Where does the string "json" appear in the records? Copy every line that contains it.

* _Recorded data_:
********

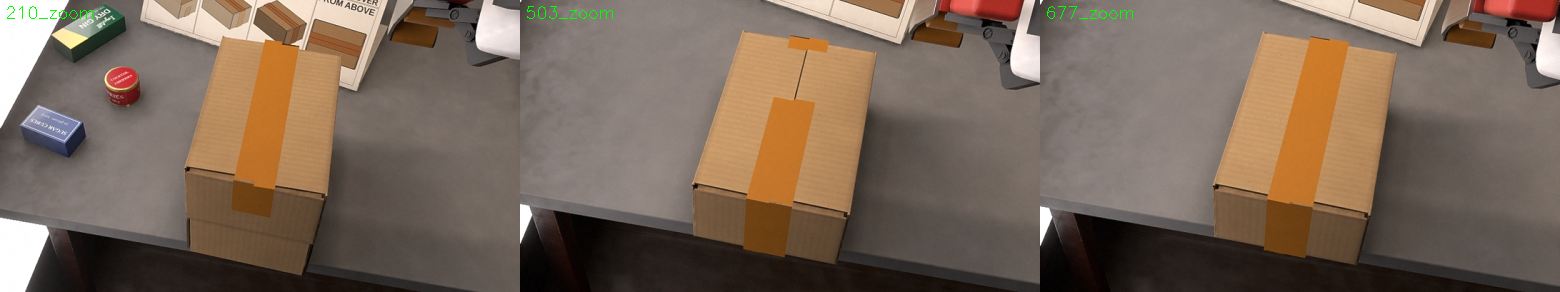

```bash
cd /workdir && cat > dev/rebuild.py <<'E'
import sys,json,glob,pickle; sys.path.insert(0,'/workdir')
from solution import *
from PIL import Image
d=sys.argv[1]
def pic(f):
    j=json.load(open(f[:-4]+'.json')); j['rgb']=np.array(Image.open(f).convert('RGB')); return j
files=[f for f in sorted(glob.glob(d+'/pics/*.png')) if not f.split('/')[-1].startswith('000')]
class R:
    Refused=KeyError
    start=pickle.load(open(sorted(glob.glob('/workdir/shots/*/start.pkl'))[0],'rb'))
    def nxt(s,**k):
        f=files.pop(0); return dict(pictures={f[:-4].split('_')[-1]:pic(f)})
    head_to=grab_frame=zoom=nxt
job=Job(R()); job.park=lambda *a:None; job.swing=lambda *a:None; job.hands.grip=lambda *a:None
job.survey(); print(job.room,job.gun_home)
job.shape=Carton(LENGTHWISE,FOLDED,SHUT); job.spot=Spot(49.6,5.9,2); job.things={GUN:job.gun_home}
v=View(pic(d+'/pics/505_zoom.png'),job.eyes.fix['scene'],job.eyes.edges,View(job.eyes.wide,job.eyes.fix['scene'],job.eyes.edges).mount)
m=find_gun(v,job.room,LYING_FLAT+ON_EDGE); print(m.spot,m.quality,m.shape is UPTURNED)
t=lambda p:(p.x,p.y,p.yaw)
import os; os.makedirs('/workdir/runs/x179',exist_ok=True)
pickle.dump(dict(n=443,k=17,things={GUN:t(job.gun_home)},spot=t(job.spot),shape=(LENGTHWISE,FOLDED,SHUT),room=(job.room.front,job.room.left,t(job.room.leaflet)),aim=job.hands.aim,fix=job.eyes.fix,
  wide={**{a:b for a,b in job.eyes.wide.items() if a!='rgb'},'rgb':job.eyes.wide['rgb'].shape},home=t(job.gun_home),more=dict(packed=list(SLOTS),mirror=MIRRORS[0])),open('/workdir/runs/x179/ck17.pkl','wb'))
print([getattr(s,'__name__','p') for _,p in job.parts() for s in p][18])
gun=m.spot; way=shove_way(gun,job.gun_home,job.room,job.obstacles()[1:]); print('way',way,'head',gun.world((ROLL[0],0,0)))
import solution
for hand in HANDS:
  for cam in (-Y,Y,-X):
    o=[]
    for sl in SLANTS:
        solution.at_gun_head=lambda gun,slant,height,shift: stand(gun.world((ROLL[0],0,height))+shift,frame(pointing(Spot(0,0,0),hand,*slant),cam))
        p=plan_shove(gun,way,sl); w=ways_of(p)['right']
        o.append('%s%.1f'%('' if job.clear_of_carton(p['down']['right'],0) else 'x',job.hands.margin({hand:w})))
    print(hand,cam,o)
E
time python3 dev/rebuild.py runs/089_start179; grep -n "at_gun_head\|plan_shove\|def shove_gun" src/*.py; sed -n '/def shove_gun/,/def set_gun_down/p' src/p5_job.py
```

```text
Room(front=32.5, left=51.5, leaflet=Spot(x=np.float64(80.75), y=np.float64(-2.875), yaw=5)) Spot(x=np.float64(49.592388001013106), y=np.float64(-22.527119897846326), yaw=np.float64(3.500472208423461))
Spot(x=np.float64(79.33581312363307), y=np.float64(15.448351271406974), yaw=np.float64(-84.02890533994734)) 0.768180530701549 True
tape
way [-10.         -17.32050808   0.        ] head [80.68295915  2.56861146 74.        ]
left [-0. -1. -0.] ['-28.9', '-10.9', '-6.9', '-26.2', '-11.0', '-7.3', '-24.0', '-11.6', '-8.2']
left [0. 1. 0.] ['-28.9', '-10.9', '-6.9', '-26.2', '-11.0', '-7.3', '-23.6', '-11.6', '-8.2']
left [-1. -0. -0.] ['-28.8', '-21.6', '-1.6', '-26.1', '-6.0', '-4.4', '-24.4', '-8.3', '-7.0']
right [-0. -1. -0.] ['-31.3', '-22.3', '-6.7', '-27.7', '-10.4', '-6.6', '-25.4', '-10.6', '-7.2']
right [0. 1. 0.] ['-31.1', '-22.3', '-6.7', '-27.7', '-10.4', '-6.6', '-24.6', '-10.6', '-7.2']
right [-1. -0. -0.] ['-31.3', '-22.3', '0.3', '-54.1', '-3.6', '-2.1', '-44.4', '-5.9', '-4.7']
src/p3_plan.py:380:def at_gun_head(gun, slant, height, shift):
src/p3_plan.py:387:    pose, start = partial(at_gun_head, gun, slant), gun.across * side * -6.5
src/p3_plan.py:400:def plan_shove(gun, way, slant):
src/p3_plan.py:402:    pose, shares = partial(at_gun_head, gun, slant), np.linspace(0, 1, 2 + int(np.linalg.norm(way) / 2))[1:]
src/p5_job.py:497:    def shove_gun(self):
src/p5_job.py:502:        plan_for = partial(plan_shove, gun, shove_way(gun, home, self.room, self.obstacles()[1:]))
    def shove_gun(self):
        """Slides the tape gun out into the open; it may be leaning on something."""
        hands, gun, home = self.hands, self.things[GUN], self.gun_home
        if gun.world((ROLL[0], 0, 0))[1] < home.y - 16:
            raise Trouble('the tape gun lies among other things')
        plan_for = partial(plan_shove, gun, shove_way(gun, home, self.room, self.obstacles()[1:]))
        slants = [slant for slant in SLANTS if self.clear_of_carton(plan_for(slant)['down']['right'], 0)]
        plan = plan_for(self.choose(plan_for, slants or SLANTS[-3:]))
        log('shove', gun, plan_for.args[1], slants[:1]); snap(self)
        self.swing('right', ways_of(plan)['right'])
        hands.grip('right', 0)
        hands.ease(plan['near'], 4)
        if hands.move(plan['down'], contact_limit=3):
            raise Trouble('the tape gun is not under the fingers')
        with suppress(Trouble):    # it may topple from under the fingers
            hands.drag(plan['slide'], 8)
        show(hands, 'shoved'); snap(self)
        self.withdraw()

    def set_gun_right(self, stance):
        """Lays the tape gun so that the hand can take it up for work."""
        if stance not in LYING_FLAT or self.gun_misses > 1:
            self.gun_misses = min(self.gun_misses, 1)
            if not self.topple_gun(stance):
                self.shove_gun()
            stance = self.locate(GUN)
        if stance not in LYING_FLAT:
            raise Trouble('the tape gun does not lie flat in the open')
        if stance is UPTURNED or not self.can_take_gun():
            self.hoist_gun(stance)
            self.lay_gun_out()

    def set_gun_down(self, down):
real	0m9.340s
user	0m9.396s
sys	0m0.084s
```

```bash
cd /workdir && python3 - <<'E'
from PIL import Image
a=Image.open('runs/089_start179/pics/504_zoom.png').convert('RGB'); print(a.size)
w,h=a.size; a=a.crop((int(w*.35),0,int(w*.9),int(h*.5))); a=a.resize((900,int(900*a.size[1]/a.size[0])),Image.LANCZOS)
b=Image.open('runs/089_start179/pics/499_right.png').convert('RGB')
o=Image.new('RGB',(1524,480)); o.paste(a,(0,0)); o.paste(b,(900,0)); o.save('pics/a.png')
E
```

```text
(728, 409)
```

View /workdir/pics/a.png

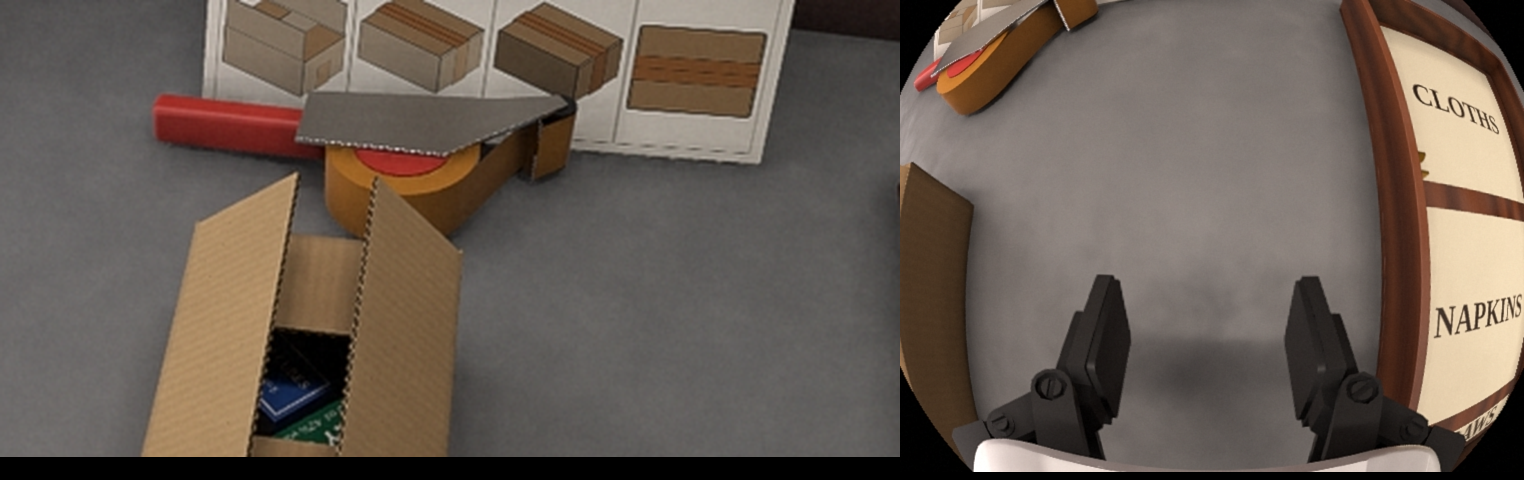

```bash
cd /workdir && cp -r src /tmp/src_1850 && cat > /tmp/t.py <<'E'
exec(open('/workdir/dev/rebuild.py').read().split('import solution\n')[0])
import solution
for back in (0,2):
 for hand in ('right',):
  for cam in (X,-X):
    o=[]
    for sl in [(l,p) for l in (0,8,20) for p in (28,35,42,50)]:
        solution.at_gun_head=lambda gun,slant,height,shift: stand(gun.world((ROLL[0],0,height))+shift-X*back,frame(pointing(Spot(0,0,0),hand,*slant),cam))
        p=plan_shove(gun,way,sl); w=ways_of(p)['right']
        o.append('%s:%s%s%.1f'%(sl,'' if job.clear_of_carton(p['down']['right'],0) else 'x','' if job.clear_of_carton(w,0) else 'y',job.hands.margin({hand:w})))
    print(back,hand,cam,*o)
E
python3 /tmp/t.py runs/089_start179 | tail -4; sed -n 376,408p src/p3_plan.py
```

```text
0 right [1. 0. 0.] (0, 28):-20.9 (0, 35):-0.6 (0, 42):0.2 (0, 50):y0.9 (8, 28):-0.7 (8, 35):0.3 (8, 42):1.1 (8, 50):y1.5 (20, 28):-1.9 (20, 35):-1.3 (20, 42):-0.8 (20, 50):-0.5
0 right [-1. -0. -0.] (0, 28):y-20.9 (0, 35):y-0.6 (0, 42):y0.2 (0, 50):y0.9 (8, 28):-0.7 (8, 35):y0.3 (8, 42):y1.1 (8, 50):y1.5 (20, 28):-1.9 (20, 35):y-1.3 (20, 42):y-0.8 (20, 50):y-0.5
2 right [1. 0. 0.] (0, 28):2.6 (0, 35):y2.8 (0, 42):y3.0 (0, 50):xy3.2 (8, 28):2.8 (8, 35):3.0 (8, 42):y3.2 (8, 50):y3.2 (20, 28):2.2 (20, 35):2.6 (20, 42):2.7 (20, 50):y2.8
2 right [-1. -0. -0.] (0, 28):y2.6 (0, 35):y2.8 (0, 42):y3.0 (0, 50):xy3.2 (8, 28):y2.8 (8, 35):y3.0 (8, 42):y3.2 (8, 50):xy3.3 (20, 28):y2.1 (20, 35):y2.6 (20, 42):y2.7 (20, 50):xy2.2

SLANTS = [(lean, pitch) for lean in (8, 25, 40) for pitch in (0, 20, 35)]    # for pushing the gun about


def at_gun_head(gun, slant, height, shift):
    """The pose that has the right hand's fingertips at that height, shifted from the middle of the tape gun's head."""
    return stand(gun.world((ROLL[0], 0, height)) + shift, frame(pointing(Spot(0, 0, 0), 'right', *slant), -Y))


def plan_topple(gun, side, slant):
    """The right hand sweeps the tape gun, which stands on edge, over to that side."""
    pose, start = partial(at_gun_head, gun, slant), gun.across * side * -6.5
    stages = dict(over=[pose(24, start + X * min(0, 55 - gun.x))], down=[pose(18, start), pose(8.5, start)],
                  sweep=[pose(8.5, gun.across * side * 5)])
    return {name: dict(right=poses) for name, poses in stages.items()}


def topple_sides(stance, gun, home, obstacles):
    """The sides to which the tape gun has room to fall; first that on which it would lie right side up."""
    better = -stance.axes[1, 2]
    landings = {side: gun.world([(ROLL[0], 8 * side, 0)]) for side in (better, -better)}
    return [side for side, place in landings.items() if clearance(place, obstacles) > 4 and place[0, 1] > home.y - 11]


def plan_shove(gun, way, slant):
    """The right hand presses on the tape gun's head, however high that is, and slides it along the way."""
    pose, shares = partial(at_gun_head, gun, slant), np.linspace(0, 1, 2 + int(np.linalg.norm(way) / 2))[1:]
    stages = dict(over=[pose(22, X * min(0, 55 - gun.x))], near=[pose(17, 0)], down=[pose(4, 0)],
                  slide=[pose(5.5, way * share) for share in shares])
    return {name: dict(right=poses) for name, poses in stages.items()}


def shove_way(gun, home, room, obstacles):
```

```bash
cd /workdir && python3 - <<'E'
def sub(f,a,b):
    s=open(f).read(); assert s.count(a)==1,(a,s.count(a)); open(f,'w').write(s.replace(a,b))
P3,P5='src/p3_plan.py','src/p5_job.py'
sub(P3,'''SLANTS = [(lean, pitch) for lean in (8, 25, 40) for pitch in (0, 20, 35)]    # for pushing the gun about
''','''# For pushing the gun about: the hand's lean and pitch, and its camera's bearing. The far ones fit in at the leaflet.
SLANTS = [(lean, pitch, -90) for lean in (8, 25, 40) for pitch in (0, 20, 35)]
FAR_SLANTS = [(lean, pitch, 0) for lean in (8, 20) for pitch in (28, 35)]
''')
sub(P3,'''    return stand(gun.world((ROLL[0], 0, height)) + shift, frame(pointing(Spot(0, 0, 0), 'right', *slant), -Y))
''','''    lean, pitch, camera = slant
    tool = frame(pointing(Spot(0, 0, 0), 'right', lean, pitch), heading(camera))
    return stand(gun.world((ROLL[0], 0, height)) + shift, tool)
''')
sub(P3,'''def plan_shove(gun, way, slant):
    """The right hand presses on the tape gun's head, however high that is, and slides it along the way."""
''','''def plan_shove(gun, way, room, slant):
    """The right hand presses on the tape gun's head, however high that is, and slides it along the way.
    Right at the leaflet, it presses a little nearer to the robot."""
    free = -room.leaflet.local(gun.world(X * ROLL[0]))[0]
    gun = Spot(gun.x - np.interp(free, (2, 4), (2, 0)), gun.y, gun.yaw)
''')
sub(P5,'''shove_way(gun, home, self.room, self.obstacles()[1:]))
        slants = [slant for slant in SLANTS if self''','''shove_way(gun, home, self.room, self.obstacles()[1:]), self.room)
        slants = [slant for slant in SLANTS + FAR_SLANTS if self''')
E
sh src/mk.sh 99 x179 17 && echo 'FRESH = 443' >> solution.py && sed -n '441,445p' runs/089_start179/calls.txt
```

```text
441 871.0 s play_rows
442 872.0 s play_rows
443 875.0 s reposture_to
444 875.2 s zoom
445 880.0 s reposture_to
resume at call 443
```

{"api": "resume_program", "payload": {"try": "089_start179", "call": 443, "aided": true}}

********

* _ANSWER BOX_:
import sys,json,glob,pickle; sys.path.insert(0,'/workdir')
    j=json.load(open(f[:-4]+'.json')); j['rgb']=np.array(Image.open(f).convert('RGB')); return j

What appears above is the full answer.